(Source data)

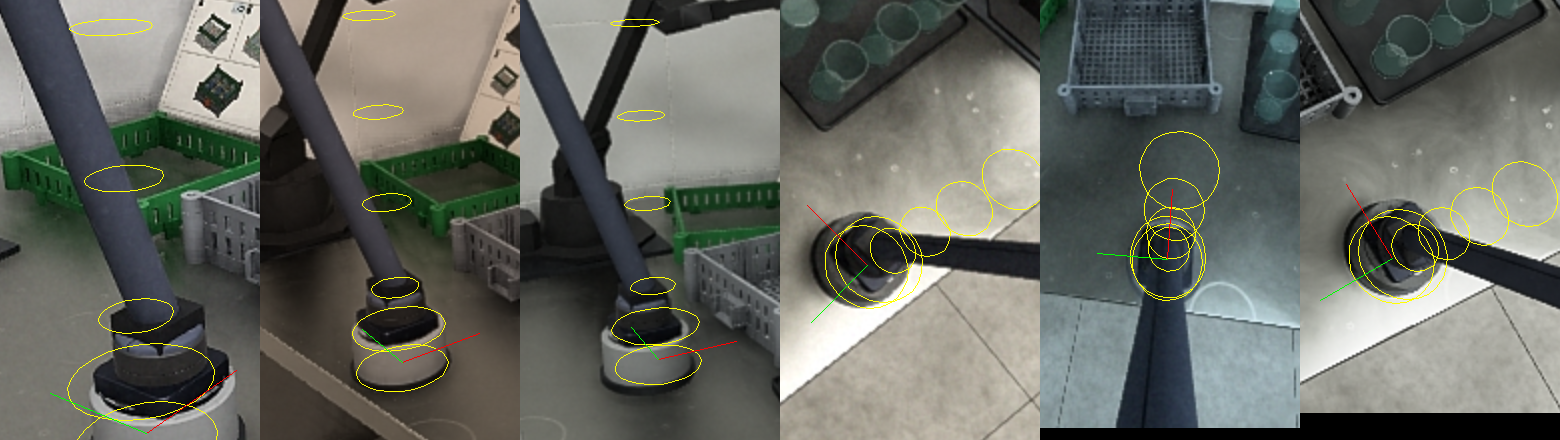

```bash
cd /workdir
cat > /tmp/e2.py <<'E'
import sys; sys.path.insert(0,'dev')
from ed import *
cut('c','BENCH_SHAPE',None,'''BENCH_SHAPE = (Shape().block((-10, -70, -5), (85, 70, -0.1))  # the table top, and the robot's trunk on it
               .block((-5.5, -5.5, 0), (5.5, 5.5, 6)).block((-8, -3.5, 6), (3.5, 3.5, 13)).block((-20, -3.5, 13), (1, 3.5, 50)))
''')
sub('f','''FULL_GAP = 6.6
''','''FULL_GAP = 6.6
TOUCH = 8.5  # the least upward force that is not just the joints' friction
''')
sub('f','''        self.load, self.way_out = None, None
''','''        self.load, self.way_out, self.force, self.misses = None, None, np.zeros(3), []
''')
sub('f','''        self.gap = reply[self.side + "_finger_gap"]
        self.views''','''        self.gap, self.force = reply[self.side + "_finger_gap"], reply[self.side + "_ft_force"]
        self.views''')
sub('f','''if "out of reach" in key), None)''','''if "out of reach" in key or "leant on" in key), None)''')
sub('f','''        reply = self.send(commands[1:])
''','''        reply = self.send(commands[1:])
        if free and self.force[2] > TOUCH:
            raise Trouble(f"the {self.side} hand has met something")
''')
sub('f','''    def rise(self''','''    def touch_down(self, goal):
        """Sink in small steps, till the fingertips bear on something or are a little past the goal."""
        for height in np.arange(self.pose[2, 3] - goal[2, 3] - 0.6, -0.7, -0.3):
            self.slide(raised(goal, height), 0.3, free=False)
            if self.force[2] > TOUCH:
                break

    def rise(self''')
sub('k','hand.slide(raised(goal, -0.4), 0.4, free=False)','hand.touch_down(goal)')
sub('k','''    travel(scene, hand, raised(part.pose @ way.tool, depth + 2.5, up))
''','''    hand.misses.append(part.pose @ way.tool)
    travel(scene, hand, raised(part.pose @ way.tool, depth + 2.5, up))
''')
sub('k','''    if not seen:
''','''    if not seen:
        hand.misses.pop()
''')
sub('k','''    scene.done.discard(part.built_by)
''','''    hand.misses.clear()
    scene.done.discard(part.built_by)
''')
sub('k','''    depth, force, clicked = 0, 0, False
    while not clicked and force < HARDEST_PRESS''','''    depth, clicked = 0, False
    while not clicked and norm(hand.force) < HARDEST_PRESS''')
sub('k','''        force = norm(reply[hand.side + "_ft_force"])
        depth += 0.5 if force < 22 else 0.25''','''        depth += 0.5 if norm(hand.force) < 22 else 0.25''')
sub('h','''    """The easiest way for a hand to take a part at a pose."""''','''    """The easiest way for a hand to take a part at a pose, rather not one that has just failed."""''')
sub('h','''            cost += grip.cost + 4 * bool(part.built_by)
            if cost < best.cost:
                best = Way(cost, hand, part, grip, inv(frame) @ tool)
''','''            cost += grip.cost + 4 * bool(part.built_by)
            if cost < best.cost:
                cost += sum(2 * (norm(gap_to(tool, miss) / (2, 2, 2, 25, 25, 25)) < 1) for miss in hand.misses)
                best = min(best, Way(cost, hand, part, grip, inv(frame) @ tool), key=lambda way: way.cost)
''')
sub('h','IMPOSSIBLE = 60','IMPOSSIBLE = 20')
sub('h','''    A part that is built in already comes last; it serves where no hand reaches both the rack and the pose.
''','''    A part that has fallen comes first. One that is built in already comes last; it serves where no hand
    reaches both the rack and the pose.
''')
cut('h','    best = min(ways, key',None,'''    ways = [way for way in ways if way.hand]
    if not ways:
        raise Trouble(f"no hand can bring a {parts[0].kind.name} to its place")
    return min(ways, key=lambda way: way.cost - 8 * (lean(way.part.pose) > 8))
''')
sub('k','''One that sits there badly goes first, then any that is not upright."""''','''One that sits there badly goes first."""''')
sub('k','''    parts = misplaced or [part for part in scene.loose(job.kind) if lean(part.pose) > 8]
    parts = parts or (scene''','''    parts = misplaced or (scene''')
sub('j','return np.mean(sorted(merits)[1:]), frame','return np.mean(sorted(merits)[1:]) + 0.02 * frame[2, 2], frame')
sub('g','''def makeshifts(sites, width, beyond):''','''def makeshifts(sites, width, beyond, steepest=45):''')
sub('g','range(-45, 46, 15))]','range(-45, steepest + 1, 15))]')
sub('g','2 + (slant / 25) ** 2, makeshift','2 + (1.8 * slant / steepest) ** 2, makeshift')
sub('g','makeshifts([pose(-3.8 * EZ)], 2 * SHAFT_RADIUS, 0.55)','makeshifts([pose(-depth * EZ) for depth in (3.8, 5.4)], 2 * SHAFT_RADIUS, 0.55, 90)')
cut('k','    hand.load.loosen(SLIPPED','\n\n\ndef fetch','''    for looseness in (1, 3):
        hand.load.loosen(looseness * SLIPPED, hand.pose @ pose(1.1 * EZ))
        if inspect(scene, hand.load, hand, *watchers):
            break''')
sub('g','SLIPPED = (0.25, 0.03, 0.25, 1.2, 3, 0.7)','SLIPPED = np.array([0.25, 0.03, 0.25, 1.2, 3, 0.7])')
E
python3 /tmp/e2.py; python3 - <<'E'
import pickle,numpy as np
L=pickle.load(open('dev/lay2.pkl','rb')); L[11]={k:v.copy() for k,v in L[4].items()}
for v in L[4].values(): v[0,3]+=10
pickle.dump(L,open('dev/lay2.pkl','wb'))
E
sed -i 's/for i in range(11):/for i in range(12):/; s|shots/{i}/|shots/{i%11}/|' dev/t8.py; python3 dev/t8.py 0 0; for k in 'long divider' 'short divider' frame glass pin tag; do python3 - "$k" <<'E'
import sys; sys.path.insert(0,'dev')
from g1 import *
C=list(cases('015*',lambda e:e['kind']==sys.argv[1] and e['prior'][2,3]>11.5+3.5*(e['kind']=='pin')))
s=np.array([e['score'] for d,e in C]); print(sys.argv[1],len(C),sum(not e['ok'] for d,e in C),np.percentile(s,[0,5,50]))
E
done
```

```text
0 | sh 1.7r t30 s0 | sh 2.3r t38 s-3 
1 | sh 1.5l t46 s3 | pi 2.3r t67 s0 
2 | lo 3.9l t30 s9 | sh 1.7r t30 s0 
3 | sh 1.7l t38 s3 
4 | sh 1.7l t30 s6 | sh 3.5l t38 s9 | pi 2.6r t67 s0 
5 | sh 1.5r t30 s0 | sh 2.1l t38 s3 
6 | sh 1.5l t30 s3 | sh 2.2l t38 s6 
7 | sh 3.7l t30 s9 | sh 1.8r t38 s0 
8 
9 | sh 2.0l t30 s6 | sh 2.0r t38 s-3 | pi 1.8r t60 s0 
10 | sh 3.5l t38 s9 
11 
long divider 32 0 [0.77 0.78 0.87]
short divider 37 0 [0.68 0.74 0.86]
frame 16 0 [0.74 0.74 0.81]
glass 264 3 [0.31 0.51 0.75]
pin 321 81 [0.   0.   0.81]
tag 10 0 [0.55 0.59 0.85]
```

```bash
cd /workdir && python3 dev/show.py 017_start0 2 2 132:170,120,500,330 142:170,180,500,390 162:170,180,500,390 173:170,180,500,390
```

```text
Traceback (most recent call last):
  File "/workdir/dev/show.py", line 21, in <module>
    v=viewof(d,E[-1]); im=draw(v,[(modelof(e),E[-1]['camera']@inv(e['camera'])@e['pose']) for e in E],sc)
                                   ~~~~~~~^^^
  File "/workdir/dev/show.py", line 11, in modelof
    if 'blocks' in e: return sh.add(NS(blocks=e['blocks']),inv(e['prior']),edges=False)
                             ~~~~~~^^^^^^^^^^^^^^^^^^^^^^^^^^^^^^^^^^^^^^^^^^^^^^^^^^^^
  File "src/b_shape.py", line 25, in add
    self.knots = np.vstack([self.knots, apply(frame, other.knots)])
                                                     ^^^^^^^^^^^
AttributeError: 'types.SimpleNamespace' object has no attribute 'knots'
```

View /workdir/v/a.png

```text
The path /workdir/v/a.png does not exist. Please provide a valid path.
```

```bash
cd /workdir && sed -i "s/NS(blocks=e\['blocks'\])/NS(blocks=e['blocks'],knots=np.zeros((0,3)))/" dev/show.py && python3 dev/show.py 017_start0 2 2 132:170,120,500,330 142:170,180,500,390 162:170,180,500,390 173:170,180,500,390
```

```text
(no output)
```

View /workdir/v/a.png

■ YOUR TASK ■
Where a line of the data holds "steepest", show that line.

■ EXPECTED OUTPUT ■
sub('g','''def makeshifts(sites, width, beyond):''','''def makeshifts(sites, width, beyond, steepest=45):''')
sub('g','range(-45, 46, 15))]','range(-45, steepest + 1, 15))]')
sub('g','2 + (slant / 25) ** 2, makeshift','2 + (1.8 * slant / steepest) ** 2, makeshift')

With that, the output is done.